We hangen meteen op en de broer van de advocaat belt meteen de brandweer. 115 is het nummer.
“Kom we gaan naar de kliniek,” besluit ik.
De oppas brengt de kinderen naar bed. Zij slapen nog niet, want het islamitische weekend begint en zijn de volgende dag vrij van school.
De tuinman en ik springen in de auto en in vlot tempo rijd ik naar de kliniek.
“Sowieso zal er toch wel iemand de brandweer hebben gebeld?” vraag ik me hardop af, “Er zitten zoveel beveiligers in die straat. Ze zullen vast wel hebben gebeld.”
Halverwege gaat mijn telefoon weer over. Het is de advocaat.
“Het is niet onze kliniek die in brand staat, maar het ziekenhuis ernaast,” licht hij mij in.
Ik rijd wel door. De schoonmaker was in paniek toen hij me belde en er zit maar een meter of drie tussen het ziekenhuis en onze kliniek in.
Als ik de straat van de kliniek inrijd, zijn er 35 minuten sinds het eerste telefoontje verstreken. De straat is al afgezet. Verkeersagenten leiden het verkeer om. Ze wijzen ons ook naar de zijwegen, maar we geven aan dat we bij de kliniek horen. De agenten laten ons door. Ik parkeer de auto aan de overkant van de straat. Het is al druk. Een grote menigte heeft zich verzameld voor de kliniek en er staan zeker zes brandweerauto’s op straat. Brandweermannen lopen rond met de slangen nog in de handen. Mannen in legeruniformen en politieagenten zijn gekomen. Cameramensen en presentatoren van Kurdistan24 en Rudaw doen verslag van de inmiddels gebluste brand. Een man filmt met een telefooncamera, terwijl hij de eigenaar van het ziekenhuis interviewt.

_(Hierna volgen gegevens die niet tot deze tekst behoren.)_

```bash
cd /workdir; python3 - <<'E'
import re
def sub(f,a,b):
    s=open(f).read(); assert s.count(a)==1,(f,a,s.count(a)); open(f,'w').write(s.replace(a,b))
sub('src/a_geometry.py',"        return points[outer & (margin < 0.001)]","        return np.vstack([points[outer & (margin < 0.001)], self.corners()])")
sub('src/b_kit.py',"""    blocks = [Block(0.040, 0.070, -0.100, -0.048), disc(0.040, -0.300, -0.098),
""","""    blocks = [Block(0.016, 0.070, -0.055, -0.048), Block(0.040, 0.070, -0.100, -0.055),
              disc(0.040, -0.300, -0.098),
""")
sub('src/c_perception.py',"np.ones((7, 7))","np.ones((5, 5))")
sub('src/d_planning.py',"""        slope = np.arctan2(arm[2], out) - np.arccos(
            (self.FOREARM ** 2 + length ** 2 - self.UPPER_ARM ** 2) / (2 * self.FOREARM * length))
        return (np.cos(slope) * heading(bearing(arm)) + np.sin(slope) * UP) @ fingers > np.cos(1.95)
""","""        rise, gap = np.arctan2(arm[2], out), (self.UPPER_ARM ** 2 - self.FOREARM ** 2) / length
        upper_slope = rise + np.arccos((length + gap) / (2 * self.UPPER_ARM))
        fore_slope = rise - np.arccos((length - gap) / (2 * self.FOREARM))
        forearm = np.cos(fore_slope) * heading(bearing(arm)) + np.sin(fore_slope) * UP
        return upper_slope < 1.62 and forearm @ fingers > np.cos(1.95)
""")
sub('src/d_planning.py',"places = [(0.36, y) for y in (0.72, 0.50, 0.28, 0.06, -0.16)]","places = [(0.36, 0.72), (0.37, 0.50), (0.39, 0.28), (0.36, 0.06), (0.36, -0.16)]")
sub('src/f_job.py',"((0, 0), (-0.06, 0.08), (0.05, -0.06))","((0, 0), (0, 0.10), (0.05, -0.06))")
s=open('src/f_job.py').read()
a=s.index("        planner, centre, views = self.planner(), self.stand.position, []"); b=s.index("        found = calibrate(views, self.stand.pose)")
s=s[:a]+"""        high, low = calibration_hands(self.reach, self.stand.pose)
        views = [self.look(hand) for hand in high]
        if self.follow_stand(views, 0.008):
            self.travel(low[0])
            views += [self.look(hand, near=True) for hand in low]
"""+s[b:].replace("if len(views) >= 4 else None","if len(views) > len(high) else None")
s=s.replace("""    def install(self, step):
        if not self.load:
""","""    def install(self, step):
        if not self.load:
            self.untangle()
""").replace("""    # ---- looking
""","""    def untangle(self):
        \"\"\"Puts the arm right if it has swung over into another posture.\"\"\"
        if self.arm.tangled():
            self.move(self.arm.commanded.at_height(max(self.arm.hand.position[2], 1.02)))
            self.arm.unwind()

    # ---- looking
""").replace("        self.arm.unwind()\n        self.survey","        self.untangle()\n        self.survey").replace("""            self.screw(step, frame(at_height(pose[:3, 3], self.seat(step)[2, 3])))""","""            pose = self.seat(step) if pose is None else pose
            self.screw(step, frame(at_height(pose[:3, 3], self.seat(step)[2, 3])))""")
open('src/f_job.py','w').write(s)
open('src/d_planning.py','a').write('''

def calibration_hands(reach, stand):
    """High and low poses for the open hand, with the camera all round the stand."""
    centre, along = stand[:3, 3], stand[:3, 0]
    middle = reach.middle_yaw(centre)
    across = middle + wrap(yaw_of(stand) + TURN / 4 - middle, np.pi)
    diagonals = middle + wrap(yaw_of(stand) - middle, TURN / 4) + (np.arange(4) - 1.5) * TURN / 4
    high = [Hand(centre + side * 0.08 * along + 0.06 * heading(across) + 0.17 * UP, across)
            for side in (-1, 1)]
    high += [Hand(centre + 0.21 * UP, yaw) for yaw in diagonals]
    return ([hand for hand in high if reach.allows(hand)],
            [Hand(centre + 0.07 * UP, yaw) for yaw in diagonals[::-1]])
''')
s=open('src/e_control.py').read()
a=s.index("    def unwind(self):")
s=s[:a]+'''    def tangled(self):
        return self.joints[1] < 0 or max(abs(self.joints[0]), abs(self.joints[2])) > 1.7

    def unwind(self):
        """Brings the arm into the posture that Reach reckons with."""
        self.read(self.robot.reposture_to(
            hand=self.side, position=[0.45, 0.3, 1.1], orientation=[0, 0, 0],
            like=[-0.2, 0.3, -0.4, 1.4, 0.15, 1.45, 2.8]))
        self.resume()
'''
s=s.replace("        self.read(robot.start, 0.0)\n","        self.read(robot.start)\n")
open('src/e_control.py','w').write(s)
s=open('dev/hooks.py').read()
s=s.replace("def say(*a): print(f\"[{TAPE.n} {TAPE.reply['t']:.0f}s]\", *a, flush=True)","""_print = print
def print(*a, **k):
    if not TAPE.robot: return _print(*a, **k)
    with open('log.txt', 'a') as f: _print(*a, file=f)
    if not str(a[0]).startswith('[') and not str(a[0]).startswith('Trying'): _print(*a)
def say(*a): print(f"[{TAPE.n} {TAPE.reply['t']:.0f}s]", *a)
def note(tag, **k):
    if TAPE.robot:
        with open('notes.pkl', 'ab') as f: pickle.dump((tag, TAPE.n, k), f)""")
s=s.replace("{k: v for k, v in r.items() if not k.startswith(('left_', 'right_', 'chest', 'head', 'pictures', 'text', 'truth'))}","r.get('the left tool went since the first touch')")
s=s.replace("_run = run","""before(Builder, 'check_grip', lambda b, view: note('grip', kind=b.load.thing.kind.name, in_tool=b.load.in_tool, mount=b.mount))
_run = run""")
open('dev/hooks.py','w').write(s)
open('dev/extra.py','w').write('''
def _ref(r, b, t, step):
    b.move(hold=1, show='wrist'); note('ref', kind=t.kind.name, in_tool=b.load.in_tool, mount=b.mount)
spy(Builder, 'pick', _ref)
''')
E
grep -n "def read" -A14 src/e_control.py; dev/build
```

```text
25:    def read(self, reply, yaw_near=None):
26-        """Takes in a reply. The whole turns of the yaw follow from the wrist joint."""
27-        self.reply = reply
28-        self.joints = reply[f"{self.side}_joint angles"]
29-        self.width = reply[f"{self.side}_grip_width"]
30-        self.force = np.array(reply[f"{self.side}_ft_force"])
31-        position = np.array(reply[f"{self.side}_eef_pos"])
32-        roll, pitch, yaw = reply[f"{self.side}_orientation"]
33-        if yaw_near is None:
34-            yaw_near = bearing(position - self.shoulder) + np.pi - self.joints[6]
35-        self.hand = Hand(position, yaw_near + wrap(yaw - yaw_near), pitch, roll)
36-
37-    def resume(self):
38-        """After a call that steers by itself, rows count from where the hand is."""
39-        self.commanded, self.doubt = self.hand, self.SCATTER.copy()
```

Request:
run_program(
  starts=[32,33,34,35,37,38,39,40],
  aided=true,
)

De tuinman en ik lopen over de middenberm van de weg en zoeken de schoonmaker. Ik zie de Bangladeshi schoonmakers van het ziekenhuis naast ons, die net als onze schoonmaker in een kamer op ons dak wonen.
“Waar is ….(ik noem de naam van onze schoonmaker)…” vraag ik aan die mannen.
Ze wijzen in zijn richting.
“Hey, hoe is het?” vraag ik hem.
Hij loopt in zijn hemd. Zo te zien had hij zich al klaargemaakt om op zijn kamer te rusten, toen de brand begon. We schudden handen, praten even. Ook met de andere schoonmakers. Gelukkig zijn er geen doden en gewonden, hoor ik al snel. Ik krijg een video te zien van de brand. Metershoge vlammen verspreid over het hele dak van het ziekenhuis spuiten de donkere lucht in. Op sommige momenten twee a drie keer hoger dan het drie verdiepingen tellende gebouw. Zelfs mensen die op straat stonden, konden de warmte voelen van het vuur, zeggen de mannen.
De tuinman en ik lopen naar het straatje aan de achterkant van de kliniek. In de zijstraat staat nog een brandweerauto. Achter de kliniek een andere. Brandweermannen staan nog bovenaan de metalen buitentrap van het ziekenhuis. De achterdeur van onze kliniek staat open.
“Moet deze open blijven?” vragen we aan de brandweermannen die naast de brandweerauto staan.
Zij geven aan niet meer naar binnen te hoeven, dus we sluiten de deur.
De tuinman en ik lopen terug naar de voorkant van de kliniek. Ik zie de advocaat en zijn broer lopen. Zij zijn ook zo snel mogelijk gekomen. De advocaat is aan de telefoon. Ik spreek met zijn broer. Aan een medewerker van het ziekenhuis vraag ik hoeveel schade ze hebben. Hij zegt dat er een operatie gaande was, en er waren vier patiënten binnen met het personeel, maar iedereen was op tijd buiten. De binnenkant van het ziekenhuis is niet verbrand. Het is alleen het dak geweest.
Nu we weten dat er geen persoonlijke slachtoffers zijn, is de sfeer weer wat ontspannen geworden. We praten over alledaagse dingen. Over mijn nieuwe auto of ik al meer werk heb gevonden en waar ik ga wonen. We zien een elektrische draad van de stroompaal tussen de kliniek en het ziekenhuis in op straat liggen.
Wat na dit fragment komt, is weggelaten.